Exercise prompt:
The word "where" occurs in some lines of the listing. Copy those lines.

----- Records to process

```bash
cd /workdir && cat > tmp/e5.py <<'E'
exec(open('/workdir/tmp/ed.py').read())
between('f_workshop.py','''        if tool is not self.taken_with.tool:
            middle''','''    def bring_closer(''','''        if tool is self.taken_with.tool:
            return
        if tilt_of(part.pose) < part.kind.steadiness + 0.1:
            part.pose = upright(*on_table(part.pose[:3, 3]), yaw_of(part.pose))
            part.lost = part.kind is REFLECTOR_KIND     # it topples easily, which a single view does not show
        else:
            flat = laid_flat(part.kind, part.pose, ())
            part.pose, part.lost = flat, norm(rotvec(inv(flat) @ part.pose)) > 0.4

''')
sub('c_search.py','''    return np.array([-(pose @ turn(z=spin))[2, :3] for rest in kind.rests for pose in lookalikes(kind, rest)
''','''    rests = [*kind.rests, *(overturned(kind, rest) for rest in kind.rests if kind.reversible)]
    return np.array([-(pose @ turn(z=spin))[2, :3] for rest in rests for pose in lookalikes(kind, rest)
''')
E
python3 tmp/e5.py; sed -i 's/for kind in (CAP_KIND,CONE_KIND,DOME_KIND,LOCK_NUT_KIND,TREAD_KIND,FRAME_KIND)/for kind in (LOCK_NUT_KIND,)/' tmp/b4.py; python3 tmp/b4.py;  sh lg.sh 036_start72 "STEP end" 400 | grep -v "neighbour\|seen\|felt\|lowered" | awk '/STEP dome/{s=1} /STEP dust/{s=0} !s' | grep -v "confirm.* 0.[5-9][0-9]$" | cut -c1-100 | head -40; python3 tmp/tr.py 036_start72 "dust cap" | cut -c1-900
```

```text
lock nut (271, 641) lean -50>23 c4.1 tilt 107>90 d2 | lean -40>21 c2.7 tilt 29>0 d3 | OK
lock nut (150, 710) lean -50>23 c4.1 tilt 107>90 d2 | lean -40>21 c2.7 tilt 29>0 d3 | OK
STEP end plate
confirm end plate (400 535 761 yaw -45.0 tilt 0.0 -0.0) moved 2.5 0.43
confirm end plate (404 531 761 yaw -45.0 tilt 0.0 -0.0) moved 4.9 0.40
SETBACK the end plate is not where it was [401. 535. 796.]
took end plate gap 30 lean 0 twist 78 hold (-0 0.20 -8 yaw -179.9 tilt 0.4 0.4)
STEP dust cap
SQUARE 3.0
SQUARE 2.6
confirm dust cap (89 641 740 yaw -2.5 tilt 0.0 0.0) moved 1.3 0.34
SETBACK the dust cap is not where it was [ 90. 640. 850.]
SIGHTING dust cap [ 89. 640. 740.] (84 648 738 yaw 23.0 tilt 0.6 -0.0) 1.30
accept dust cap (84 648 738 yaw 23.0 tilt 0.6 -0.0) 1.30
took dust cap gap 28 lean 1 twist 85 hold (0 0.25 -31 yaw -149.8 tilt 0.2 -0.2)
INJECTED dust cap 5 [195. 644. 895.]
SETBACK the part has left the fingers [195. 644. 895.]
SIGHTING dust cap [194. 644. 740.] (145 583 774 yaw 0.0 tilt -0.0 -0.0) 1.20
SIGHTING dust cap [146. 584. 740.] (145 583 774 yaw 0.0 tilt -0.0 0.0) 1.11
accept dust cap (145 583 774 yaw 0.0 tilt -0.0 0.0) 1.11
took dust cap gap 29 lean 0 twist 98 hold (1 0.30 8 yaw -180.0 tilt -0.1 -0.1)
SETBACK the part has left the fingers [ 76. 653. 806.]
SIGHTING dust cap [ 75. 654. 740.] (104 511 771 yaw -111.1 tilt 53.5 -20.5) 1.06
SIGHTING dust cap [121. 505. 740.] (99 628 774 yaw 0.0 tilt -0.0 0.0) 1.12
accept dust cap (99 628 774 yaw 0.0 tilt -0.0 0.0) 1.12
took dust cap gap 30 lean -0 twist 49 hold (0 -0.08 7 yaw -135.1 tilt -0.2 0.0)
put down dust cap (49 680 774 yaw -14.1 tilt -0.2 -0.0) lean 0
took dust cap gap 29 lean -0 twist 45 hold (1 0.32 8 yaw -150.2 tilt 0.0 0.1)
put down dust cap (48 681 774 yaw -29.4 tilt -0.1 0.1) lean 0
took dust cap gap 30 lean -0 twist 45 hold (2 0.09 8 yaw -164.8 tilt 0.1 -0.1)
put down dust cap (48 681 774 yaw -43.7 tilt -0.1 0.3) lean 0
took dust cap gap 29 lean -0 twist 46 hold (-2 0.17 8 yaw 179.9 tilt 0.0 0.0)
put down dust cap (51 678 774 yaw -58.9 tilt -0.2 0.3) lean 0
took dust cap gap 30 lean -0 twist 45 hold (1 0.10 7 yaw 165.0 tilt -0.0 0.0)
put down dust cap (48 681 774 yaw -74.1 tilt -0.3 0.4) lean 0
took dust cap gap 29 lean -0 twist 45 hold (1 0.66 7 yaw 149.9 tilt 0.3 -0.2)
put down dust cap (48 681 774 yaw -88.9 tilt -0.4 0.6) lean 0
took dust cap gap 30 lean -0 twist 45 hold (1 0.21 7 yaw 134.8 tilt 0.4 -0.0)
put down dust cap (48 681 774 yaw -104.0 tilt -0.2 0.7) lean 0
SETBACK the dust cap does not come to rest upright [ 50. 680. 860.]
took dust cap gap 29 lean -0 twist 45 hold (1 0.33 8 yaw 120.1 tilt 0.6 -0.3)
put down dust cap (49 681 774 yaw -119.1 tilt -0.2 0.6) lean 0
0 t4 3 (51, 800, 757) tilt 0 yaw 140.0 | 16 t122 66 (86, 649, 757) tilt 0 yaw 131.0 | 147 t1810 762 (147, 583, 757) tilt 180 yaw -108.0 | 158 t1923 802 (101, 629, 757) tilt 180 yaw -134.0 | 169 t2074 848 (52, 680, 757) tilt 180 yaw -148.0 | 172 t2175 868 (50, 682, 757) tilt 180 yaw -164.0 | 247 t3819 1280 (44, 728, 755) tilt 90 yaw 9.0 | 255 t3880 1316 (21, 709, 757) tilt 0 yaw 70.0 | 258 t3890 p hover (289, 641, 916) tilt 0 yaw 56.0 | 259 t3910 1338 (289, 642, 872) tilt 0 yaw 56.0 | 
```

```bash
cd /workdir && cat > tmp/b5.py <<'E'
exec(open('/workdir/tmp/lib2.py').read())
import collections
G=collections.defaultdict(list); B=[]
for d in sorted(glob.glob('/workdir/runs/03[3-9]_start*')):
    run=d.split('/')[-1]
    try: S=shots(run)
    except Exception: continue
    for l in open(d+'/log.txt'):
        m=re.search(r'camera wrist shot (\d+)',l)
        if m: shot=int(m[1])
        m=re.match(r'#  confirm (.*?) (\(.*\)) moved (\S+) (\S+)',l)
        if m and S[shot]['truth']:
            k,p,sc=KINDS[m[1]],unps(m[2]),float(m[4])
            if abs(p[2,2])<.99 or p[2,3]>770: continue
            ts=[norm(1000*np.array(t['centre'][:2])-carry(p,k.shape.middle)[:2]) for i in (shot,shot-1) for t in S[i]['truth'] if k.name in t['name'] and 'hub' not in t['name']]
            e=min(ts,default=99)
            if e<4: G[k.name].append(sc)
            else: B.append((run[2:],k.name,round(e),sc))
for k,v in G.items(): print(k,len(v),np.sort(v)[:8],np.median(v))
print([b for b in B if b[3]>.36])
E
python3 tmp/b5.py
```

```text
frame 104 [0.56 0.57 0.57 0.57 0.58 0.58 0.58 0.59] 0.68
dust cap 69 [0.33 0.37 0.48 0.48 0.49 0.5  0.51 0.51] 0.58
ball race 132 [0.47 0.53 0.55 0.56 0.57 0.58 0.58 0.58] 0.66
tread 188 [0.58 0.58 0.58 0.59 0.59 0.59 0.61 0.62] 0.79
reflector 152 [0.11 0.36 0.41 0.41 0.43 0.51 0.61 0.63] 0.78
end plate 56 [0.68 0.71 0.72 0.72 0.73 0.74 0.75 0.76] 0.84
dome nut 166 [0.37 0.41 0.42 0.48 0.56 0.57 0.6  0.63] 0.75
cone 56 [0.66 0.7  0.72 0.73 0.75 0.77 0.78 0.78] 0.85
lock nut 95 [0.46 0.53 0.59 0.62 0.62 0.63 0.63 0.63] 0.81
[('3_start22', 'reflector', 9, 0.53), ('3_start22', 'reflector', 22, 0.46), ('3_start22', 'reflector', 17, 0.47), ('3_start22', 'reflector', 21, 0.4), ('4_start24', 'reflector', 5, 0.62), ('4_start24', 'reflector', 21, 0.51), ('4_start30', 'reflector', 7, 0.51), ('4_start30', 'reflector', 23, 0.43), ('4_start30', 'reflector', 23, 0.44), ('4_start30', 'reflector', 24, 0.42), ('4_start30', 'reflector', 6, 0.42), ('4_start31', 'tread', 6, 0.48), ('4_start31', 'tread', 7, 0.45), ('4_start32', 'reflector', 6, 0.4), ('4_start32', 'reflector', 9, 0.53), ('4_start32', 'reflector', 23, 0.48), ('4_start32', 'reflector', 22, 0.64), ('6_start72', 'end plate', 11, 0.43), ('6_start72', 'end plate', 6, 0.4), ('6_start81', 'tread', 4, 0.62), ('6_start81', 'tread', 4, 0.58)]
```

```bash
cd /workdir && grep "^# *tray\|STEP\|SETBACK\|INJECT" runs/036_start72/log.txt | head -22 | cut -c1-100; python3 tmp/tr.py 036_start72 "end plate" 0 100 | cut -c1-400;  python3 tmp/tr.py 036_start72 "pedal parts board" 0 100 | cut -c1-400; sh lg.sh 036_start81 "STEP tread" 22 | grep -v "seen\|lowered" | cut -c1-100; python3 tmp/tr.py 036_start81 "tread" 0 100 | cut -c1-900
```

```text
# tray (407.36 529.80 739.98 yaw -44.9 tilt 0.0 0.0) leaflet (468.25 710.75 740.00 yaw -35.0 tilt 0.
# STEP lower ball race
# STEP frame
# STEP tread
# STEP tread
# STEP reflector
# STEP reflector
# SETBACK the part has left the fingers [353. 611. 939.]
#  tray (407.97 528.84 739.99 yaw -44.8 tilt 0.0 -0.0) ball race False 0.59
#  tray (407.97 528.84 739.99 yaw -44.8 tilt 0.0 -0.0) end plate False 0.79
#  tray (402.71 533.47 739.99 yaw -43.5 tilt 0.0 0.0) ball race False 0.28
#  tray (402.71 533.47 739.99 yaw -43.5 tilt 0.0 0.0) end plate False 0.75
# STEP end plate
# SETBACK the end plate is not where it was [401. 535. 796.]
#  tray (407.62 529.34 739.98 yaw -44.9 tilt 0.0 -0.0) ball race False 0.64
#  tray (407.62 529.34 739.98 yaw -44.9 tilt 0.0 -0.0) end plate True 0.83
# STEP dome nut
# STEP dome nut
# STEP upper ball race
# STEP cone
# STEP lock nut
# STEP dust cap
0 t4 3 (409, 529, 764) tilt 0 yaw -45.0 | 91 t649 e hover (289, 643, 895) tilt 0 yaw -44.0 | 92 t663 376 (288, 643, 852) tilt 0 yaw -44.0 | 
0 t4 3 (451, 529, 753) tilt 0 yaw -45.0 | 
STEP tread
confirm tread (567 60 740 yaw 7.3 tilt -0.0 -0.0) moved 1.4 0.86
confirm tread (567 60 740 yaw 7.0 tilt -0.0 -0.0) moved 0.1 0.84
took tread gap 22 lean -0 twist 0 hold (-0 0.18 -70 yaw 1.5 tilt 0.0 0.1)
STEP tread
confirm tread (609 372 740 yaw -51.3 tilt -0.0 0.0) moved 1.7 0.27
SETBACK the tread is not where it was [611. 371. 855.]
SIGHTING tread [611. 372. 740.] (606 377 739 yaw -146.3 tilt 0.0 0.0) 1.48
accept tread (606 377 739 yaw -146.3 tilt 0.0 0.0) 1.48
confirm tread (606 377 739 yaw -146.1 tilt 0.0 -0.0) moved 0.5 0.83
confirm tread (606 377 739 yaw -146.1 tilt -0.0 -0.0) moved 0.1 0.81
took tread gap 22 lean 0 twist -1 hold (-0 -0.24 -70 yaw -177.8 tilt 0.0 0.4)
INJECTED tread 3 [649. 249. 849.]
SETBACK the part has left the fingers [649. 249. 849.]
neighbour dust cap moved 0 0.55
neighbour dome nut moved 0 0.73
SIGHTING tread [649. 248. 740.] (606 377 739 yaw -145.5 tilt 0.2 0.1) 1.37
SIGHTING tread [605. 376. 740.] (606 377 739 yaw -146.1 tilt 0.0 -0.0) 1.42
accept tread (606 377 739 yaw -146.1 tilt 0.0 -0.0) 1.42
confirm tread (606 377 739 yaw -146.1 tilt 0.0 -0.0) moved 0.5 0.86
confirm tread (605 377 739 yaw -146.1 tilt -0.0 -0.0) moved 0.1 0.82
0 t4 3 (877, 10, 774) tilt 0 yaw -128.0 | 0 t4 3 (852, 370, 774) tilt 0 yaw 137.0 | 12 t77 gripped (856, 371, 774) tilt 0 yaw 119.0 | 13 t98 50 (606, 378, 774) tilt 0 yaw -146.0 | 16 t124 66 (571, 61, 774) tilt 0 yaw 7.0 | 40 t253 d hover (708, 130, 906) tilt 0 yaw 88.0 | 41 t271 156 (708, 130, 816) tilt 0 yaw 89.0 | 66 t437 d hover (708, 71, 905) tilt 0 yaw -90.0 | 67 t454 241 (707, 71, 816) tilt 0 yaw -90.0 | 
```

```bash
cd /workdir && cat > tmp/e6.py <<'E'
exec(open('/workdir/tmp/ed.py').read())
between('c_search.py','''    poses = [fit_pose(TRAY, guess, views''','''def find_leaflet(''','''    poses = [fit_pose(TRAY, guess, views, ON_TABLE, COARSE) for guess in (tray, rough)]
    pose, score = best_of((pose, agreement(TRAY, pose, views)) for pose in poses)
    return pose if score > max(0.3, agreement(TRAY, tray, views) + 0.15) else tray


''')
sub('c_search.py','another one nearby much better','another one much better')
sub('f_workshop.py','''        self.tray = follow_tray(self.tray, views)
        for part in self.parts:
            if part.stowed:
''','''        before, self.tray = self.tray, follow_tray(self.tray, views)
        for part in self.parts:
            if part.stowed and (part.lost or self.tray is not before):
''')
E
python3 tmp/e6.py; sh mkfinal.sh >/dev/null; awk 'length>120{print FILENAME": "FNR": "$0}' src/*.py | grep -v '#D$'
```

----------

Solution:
SETBACK the end plate is not where it was [401. 535. 796.]
SETBACK the dust cap is not where it was [ 90. 640. 850.]
# SETBACK the end plate is not where it was [401. 535. 796.]
SETBACK the tread is not where it was [611. 371. 855.]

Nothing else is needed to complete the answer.